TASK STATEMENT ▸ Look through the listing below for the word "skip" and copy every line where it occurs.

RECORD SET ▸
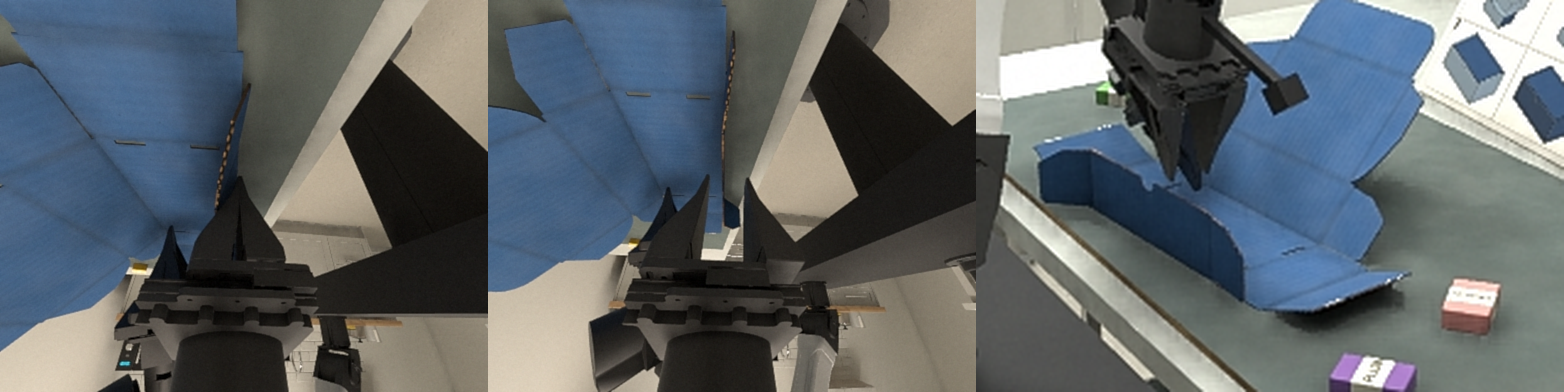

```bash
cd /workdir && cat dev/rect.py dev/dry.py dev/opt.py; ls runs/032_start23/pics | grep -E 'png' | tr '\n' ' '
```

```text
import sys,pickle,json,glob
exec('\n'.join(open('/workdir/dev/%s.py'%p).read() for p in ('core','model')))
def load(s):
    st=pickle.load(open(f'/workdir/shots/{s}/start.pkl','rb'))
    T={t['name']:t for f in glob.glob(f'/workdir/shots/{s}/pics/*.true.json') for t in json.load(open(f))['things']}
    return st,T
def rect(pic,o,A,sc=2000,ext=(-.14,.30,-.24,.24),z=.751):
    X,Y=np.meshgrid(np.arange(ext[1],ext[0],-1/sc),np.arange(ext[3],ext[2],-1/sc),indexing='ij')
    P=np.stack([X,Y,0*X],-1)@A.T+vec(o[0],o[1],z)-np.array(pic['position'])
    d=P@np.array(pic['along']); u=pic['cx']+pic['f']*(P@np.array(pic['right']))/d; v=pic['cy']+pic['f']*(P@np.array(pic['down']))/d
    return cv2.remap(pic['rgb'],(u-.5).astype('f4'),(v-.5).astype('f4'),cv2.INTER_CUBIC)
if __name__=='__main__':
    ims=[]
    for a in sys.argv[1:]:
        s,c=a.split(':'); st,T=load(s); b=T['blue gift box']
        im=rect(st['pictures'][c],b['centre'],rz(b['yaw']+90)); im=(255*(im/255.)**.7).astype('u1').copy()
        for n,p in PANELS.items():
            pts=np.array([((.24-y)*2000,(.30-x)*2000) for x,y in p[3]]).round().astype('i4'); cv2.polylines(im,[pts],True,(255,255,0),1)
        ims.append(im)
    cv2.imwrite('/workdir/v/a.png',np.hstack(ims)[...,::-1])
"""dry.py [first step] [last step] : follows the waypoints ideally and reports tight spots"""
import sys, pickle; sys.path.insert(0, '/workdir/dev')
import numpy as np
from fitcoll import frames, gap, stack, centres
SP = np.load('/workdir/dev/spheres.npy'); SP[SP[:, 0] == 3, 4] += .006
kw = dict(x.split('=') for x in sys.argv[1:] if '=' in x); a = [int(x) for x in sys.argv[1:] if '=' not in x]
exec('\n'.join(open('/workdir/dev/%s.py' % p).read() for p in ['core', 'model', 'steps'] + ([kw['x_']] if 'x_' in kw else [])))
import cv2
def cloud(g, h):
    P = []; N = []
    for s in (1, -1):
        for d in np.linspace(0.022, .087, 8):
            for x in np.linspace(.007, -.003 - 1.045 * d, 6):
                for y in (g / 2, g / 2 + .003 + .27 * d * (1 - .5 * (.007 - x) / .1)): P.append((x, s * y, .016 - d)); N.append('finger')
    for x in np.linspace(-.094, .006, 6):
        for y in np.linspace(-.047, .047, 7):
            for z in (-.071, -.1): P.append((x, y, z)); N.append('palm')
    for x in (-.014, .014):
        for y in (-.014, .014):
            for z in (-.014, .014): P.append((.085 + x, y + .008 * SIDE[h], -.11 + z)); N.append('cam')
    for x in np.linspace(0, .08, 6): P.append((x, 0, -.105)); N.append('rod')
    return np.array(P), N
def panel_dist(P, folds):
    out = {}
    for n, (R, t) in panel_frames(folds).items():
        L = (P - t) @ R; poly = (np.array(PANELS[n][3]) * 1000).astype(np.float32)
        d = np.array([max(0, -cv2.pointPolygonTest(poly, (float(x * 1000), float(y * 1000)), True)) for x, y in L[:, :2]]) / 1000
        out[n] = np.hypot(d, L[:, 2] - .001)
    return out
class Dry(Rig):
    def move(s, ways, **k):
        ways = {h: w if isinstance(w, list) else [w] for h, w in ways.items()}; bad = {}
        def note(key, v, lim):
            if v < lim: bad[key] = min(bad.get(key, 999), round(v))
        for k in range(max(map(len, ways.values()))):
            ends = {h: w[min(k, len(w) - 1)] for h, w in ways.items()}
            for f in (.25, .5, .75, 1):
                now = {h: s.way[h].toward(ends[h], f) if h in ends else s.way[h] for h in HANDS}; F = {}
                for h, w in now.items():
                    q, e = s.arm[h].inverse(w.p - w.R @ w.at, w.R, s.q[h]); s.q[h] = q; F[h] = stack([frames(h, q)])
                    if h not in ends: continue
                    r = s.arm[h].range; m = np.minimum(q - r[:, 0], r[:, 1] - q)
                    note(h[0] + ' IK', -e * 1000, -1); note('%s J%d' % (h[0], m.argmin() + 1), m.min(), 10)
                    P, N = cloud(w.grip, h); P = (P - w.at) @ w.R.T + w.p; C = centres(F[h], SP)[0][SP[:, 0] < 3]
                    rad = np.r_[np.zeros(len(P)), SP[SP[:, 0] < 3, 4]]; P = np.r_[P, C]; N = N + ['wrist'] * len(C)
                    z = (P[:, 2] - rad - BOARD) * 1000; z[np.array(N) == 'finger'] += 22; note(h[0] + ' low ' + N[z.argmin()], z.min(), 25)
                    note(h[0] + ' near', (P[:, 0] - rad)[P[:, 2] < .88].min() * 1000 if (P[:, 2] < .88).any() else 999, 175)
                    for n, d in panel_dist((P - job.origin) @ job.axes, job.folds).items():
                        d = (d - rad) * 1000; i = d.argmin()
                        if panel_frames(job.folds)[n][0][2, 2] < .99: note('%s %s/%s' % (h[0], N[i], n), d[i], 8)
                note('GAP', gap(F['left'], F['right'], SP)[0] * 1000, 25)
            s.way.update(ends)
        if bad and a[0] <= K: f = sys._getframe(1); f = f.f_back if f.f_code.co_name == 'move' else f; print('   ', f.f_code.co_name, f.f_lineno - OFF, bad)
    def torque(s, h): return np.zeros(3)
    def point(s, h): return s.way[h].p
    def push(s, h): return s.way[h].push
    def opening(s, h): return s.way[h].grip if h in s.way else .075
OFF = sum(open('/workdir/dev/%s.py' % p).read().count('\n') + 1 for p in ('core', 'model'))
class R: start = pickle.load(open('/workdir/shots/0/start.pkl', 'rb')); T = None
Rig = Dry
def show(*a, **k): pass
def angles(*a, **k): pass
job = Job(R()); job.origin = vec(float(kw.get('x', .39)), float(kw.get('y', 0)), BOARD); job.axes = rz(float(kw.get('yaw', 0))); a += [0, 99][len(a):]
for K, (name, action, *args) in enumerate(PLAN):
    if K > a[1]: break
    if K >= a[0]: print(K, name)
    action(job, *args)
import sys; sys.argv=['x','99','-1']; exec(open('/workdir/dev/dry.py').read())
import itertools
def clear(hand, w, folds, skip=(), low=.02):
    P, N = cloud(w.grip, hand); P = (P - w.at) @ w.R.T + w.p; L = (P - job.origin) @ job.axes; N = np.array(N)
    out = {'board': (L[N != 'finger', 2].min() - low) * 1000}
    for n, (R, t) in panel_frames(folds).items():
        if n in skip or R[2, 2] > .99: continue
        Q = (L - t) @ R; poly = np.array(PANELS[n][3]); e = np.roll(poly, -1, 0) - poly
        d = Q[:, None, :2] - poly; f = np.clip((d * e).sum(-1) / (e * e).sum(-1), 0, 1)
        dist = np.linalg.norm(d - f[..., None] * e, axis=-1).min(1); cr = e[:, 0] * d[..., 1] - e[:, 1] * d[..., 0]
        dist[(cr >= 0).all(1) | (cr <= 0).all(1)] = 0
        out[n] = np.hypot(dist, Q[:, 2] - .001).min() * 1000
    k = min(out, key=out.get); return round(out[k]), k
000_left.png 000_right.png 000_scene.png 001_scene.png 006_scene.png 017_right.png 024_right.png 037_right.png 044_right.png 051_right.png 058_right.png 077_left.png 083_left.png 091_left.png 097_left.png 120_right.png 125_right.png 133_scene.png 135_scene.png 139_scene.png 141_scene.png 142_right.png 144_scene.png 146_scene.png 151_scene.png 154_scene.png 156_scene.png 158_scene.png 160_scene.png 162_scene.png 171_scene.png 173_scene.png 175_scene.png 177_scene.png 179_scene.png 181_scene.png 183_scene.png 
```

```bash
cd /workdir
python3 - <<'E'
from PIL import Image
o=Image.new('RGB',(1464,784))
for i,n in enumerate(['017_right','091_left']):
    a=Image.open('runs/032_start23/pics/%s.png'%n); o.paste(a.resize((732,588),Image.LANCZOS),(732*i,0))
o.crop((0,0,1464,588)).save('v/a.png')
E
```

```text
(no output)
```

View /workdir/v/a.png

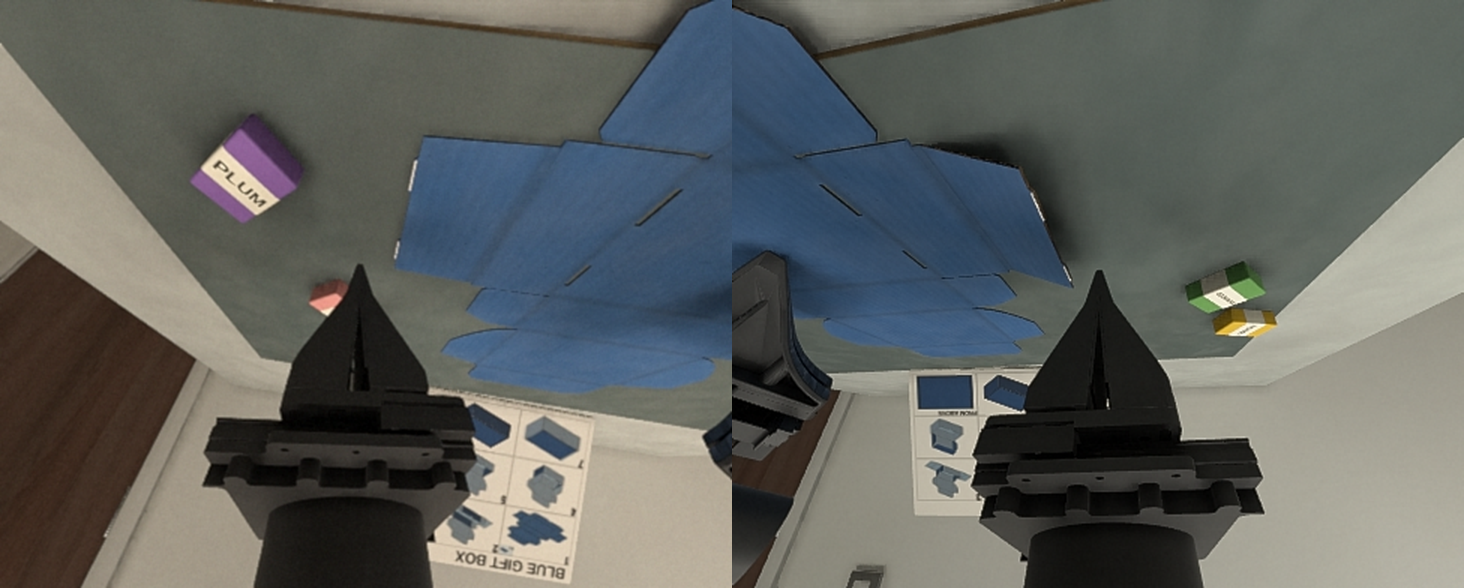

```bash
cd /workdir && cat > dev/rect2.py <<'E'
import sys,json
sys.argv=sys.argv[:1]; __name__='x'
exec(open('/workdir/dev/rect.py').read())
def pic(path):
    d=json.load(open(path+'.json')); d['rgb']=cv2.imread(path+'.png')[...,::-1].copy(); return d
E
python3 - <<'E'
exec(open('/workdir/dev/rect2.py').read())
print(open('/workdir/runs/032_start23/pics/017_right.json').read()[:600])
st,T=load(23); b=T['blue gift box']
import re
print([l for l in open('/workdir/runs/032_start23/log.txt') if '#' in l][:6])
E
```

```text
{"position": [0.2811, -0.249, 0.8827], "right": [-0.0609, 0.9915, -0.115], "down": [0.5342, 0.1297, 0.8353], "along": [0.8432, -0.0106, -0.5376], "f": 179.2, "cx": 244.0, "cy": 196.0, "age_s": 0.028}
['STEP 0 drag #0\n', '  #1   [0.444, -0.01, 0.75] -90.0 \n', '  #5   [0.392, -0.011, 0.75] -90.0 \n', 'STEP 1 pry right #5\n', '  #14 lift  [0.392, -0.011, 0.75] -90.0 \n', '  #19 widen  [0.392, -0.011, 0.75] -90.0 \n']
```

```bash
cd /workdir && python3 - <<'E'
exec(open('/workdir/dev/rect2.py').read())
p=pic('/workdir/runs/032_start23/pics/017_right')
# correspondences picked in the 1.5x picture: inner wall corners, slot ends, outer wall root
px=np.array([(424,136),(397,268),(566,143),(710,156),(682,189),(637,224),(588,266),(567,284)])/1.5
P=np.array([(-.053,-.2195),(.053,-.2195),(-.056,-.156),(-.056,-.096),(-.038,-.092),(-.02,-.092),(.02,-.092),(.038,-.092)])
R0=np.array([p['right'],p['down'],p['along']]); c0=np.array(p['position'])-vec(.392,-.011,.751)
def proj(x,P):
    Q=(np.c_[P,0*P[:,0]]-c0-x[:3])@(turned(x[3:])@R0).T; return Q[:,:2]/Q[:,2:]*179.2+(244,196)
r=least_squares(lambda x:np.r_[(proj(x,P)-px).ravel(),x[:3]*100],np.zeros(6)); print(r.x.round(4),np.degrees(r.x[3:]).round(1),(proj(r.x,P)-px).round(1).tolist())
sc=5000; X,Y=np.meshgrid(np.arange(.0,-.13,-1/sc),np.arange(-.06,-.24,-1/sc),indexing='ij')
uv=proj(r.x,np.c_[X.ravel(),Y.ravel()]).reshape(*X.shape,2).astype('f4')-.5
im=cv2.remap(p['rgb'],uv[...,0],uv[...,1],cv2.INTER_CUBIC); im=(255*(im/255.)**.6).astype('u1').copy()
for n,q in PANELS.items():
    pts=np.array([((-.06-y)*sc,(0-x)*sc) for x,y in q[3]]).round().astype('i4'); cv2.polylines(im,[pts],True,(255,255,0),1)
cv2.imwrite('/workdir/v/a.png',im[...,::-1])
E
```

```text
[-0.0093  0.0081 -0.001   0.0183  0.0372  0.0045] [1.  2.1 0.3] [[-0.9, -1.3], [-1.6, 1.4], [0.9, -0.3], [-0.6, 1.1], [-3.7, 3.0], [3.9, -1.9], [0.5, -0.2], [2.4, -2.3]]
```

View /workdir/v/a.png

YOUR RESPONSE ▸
def clear(hand, w, folds, skip=(), low=.02):
        if n in skip or R[2, 2] > .99: continue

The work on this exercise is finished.